Had he consulted a video feed before making the call, the ref might have awarded Totti a yellow instead of a penalty, and Australia would have progressed.  The call and result were unjust, entirely – but if the result was skewed by a dearth of technical assistance, Lady Luck balanced the scales 4 years later by sending Italy home in ignominious defeat after 3 pathetic appearances in the Group Stage.

I readily admit that poor officiating can determine the outcome of a match.  I consider it part of the game.  England’s loss to Germany, Mexico’s loss to Argentina was no more than they deserved — not because the calls weren’t fair, but because champions must be able to win despite bad calls and referees’ blunders.  They deserved to lose, because neither the Three Lions nor El Tri-Color had the confidence or composure to seduce good Fortune back to their sides after she’d turned against them.
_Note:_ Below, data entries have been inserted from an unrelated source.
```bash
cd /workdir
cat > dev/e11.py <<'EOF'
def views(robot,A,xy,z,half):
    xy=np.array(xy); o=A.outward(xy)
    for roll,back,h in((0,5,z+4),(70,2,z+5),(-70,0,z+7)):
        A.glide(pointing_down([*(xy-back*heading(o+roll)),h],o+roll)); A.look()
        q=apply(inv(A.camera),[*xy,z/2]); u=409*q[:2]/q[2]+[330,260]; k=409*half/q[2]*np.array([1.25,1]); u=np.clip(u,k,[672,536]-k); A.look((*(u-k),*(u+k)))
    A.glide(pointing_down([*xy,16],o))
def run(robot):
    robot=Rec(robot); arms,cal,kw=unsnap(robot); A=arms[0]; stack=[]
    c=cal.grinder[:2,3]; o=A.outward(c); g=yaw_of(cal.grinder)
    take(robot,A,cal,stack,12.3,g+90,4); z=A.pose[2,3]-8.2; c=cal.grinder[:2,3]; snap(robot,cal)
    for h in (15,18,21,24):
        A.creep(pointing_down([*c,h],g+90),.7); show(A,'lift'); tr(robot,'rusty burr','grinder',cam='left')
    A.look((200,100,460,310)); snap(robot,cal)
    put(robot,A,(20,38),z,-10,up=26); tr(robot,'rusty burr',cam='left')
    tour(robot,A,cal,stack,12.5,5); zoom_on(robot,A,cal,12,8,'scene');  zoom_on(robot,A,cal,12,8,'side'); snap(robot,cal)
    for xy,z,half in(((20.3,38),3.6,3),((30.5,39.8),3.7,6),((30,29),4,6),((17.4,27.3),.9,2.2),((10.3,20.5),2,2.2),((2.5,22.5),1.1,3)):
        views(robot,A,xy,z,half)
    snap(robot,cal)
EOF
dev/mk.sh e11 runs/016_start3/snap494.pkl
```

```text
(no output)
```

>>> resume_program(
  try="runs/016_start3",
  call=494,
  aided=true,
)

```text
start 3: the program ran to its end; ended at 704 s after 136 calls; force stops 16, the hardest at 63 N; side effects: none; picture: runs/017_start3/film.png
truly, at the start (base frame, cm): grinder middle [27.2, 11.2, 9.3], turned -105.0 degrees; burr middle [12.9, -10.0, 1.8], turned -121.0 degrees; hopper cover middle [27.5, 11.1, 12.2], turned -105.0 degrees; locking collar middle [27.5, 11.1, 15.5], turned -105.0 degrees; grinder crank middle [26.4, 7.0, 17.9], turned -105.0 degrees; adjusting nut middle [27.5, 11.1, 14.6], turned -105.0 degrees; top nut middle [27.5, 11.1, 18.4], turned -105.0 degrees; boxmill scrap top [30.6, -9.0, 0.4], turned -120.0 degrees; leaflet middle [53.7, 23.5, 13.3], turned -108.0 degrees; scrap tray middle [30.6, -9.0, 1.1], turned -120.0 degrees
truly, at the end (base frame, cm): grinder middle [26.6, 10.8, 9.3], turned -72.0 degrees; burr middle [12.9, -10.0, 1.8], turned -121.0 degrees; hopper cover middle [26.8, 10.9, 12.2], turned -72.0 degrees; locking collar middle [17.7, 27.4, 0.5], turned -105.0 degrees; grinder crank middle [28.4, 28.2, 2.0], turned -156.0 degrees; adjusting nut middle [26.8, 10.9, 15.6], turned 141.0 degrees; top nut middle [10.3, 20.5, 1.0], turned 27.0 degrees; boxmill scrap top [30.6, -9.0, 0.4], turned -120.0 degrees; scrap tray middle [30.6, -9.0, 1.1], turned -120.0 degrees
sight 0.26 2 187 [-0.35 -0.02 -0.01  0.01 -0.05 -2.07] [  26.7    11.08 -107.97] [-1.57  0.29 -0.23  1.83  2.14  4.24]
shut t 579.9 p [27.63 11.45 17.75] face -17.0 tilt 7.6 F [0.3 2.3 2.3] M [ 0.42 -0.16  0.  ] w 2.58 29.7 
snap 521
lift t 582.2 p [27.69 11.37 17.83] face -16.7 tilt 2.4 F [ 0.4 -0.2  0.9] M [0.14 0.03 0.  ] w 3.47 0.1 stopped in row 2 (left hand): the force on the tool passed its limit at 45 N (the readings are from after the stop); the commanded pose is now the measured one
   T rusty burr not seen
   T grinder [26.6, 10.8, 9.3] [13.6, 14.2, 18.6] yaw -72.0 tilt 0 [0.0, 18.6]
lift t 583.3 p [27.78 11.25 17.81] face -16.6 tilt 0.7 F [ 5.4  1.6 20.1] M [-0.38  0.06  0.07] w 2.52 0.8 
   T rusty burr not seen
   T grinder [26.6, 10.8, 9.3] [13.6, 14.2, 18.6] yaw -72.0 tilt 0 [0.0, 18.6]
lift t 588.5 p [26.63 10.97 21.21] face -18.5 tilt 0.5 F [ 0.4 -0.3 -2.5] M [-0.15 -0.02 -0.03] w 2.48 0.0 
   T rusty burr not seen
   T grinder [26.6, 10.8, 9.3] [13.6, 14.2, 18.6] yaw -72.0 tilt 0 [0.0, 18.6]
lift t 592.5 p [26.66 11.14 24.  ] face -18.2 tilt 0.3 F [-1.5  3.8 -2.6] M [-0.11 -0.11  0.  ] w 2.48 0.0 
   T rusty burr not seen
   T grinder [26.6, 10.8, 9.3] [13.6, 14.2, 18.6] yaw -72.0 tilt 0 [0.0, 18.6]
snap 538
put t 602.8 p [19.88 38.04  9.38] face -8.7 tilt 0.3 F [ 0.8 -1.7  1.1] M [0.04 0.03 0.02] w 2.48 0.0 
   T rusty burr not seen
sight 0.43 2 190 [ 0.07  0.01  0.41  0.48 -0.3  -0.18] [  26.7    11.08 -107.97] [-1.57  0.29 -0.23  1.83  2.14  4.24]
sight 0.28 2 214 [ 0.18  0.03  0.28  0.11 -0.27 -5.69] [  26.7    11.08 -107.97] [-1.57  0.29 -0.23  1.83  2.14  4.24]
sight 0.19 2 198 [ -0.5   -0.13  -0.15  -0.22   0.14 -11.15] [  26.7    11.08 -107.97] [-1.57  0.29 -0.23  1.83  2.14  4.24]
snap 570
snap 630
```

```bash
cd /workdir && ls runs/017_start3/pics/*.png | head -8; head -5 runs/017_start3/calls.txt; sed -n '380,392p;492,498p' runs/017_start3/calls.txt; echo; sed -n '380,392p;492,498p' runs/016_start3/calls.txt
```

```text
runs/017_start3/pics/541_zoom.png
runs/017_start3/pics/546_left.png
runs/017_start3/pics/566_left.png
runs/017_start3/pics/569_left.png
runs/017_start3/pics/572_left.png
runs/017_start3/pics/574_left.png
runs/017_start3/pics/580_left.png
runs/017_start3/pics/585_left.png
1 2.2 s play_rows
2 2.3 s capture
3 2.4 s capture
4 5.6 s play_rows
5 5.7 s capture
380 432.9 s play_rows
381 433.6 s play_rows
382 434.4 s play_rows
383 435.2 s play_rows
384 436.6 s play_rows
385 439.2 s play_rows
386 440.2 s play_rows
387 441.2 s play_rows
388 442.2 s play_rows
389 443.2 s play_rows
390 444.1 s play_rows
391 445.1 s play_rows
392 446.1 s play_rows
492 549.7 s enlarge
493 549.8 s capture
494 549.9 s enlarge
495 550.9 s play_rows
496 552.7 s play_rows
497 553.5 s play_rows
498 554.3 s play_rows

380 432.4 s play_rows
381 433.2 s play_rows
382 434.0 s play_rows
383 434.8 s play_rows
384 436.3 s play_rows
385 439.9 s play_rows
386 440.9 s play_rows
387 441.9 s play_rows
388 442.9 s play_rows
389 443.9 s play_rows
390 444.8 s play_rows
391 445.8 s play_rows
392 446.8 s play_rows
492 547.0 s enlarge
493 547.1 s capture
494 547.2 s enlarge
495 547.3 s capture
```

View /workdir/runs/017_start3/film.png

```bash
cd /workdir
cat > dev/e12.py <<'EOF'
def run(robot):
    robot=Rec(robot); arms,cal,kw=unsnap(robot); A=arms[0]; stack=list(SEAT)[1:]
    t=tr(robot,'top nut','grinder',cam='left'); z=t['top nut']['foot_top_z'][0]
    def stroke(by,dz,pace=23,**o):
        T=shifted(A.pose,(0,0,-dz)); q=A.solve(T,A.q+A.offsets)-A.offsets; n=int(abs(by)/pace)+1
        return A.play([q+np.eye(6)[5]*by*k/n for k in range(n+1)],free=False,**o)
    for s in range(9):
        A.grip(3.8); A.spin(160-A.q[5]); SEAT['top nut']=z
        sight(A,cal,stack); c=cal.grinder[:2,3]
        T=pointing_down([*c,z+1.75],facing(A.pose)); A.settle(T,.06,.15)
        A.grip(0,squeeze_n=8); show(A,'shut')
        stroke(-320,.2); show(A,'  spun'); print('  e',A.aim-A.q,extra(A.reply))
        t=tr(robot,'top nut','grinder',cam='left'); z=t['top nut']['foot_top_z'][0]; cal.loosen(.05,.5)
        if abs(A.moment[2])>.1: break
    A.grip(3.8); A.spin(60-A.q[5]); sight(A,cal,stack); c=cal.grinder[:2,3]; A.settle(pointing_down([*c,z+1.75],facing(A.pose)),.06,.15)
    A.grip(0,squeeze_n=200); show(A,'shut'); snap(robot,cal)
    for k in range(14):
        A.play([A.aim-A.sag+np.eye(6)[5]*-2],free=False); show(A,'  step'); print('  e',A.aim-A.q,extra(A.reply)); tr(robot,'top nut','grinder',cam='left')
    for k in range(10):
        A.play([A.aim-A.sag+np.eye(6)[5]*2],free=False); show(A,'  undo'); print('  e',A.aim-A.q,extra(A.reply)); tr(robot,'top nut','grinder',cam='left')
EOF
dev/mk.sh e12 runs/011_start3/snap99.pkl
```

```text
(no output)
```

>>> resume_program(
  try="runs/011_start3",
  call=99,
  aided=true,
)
By next World Cup, there will be a chip in the ball – same as in the hockey pucks — I’ll lay money on it.  By next World Cup we’ll know for sure whether or not it’s a goal.

I’m ok with the chip, but I doubt that will be end of it.  Once they start using tech to determine the goals, they’ll need to know if it was a handball in the box, if it was a dive or a foul, if the whole of the ball crossed the touchline.  Soon the officials will be stopping the game dead in its tracks to consult the TV screen, and footy will be boring as shite.

As the game stands now, it takes true character and a bit of luck to come back from 3-down at half-time and triumph in a penalty shoot-out (Liverpool v AC Milan, Champions League, 2005).  The way it’s going, soon character and luck will have bugger-all to do with it.

The modern game must evolve to suit the modern world, after all, and that means bringing modern tech to the pitch.  I’m resigned to it, but not happy about it.  I’m a traditionalist, at heart.  If I’d been alive when the FA came into existence and transformed the wild free-for-all called “football” into a regulated affair with time periods and bounded pitches and a set number of players… well, I’d have railed against the dogmatic rule-makers who had robbed the sport of its magic and lifted my pint to the anarchic melee that had been and, for me, would always be the true game.